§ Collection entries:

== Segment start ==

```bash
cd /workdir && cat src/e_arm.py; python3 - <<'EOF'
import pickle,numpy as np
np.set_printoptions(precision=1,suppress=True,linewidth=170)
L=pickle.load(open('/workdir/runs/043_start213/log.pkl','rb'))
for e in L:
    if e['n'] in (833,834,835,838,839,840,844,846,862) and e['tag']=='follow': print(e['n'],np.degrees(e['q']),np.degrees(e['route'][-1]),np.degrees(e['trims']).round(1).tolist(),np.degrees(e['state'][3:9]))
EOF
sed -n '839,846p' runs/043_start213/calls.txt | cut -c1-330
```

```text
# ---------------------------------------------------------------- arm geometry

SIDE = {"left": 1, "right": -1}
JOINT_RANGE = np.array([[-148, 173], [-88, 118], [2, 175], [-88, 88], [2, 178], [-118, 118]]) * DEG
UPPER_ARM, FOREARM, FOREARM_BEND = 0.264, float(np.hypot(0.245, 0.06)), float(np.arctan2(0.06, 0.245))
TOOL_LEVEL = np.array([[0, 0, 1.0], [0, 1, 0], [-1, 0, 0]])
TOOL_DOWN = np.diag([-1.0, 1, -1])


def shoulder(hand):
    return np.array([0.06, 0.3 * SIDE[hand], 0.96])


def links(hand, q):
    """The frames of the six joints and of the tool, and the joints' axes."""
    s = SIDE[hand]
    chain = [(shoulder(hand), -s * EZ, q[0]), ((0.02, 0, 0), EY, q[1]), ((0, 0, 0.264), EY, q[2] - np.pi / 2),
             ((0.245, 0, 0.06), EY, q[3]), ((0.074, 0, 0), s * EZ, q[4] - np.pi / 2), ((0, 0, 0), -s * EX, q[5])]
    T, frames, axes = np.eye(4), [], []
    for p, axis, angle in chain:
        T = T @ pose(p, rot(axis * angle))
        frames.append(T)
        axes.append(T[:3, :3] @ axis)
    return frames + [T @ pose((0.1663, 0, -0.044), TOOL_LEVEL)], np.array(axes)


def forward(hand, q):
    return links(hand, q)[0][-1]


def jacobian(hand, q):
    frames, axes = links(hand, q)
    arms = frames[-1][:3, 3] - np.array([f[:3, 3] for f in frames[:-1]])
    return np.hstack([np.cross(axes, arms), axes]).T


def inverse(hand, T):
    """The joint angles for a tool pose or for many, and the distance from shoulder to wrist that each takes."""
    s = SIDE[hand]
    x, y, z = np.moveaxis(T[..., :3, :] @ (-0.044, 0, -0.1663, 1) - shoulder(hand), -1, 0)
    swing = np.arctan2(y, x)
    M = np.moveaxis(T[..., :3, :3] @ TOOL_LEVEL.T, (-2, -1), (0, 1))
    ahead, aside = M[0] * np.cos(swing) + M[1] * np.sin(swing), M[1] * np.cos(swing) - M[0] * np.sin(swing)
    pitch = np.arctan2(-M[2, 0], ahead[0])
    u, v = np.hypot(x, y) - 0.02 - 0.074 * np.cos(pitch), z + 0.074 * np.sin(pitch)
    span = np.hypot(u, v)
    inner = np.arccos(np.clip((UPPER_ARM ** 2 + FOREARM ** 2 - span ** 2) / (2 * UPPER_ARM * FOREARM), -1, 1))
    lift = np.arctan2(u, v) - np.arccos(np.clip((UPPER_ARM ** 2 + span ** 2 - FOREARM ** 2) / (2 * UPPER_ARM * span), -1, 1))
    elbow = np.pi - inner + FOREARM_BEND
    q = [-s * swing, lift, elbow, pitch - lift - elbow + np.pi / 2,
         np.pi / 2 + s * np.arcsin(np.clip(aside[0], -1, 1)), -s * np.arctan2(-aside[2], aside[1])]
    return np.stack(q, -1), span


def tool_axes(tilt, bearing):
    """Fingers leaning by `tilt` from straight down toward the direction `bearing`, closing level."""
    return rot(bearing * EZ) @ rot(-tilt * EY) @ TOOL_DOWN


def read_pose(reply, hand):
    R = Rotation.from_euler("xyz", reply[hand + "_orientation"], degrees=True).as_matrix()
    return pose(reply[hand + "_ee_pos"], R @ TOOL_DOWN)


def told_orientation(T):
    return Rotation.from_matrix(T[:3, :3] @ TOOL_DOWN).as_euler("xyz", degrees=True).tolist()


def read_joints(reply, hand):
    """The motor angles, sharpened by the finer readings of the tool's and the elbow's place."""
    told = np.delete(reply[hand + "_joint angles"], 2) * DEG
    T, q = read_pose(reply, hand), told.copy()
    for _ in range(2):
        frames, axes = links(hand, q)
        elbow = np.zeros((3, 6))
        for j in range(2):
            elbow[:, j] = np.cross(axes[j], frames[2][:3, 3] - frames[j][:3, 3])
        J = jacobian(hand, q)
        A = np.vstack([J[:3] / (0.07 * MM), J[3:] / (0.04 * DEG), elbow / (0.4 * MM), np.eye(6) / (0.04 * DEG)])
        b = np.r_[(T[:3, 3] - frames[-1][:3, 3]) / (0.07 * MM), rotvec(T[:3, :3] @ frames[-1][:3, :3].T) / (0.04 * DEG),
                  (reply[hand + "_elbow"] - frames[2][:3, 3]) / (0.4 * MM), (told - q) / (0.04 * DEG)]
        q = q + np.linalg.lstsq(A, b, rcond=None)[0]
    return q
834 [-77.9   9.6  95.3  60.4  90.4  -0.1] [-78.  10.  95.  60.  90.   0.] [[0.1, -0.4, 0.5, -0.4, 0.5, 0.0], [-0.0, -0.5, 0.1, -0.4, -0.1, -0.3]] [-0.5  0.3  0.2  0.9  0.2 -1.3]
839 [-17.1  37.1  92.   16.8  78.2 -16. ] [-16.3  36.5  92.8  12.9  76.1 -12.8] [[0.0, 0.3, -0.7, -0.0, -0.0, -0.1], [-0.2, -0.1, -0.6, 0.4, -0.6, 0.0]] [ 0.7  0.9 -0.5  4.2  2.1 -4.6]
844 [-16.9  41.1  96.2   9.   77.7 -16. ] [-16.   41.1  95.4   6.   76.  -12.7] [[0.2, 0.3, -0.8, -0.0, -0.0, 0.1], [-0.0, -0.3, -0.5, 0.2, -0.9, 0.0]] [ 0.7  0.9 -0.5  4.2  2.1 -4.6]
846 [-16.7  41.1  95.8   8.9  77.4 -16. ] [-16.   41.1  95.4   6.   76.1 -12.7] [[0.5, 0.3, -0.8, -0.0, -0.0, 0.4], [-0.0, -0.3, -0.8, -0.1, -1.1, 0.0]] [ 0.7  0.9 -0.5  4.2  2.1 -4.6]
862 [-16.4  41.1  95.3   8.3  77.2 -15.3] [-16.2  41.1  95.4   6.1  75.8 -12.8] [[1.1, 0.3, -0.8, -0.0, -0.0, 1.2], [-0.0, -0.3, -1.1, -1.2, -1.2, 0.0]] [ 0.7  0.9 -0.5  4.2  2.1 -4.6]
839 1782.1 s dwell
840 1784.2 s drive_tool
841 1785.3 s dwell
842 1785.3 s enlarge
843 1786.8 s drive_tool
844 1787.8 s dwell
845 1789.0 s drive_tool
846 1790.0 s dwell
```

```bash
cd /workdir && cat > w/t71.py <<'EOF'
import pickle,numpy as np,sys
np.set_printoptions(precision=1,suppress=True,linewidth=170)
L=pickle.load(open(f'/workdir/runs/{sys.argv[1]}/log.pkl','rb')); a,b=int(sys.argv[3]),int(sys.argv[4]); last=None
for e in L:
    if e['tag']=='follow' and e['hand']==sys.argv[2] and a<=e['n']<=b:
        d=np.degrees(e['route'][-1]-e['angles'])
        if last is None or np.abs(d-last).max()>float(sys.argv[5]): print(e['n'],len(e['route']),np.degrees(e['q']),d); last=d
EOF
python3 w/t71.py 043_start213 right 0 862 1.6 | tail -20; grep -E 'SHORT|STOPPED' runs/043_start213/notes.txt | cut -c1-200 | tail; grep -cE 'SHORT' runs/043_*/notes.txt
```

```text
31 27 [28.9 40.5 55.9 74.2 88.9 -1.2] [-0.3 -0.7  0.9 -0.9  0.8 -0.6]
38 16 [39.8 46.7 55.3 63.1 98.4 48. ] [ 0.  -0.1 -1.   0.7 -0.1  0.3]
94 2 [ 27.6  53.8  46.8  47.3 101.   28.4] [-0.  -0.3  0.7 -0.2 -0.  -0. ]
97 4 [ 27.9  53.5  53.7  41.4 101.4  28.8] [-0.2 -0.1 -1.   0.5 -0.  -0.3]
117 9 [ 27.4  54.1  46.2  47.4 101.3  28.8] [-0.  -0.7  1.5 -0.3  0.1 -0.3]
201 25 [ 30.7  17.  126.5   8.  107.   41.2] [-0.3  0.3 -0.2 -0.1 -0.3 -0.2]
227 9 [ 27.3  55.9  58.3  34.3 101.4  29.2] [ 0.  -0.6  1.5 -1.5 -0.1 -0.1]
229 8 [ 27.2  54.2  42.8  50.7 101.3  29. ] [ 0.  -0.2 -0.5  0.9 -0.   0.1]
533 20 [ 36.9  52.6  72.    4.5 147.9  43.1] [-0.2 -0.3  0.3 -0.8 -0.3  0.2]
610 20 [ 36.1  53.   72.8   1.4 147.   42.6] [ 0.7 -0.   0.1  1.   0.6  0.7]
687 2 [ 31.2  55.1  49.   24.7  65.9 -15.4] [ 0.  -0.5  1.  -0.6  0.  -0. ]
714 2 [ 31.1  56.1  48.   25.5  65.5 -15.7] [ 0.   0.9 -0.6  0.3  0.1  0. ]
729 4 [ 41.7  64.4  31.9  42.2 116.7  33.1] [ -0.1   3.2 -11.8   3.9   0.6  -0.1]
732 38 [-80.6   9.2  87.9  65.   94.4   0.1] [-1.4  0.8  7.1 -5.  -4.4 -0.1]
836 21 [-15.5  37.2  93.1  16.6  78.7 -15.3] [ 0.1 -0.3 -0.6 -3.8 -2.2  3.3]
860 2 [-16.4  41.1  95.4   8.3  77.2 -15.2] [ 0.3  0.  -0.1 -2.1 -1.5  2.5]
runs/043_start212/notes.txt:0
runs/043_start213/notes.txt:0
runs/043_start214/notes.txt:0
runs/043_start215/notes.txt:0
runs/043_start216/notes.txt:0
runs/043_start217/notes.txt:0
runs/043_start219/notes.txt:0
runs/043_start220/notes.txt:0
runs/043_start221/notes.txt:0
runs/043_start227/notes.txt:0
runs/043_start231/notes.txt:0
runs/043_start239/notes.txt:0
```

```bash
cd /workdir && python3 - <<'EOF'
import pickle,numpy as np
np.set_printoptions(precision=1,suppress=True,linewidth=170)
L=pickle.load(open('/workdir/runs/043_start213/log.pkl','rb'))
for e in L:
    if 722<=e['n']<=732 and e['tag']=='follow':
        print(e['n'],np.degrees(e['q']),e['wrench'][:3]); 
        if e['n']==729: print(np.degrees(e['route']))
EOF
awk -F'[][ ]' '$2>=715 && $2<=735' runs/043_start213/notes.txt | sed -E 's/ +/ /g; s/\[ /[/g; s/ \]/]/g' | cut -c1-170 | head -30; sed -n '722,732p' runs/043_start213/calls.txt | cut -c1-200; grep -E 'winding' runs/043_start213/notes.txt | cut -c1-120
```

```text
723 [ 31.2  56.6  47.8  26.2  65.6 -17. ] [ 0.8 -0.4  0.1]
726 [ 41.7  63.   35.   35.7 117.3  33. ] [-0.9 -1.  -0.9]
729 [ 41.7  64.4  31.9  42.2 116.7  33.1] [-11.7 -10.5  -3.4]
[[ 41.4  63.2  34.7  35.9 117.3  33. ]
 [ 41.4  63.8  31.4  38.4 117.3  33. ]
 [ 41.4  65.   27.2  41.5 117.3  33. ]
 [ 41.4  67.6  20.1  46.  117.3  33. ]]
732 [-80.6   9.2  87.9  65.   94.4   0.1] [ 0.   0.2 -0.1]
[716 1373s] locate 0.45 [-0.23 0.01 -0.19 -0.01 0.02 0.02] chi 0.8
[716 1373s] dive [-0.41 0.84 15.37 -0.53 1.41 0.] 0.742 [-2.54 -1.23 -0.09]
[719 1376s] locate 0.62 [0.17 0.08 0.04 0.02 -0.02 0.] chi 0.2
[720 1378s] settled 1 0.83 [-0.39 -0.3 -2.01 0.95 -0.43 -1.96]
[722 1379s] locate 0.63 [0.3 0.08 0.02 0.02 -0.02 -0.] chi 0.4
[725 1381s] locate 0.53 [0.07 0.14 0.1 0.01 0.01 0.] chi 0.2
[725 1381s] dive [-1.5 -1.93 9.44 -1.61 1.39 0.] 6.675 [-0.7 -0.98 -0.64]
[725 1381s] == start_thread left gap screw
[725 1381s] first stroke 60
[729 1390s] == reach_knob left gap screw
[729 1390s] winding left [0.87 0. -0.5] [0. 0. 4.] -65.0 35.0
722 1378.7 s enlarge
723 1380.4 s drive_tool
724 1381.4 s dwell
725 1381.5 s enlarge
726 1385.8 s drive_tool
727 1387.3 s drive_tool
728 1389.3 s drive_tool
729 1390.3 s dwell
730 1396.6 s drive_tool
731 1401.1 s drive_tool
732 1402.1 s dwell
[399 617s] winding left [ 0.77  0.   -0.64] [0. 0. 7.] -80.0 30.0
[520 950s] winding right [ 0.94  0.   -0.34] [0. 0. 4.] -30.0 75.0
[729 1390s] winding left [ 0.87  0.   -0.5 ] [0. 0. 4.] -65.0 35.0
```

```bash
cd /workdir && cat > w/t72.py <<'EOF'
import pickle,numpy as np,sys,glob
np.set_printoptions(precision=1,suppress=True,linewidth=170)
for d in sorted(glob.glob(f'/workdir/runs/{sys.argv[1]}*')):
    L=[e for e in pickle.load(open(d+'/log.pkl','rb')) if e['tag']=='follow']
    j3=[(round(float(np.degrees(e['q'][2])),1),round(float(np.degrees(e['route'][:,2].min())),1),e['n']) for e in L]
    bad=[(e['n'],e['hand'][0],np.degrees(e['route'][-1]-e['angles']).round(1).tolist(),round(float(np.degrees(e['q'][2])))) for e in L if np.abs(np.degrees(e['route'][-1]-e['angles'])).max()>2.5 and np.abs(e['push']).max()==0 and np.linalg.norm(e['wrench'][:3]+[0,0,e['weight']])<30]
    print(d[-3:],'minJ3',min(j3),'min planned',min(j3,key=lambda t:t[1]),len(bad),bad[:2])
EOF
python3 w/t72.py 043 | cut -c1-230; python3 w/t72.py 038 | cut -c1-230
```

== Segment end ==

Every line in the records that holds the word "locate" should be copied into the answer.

[716 1373s] locate 0.45 [-0.23 0.01 -0.19 -0.01 0.02 0.02] chi 0.8
[719 1376s] locate 0.62 [0.17 0.08 0.04 0.02 -0.02 0.] chi 0.2
[722 1379s] locate 0.63 [0.3 0.08 0.02 0.02 -0.02 -0.] chi 0.4
[725 1381s] locate 0.53 [0.07 0.14 0.1 0.01 0.01 0.] chi 0.2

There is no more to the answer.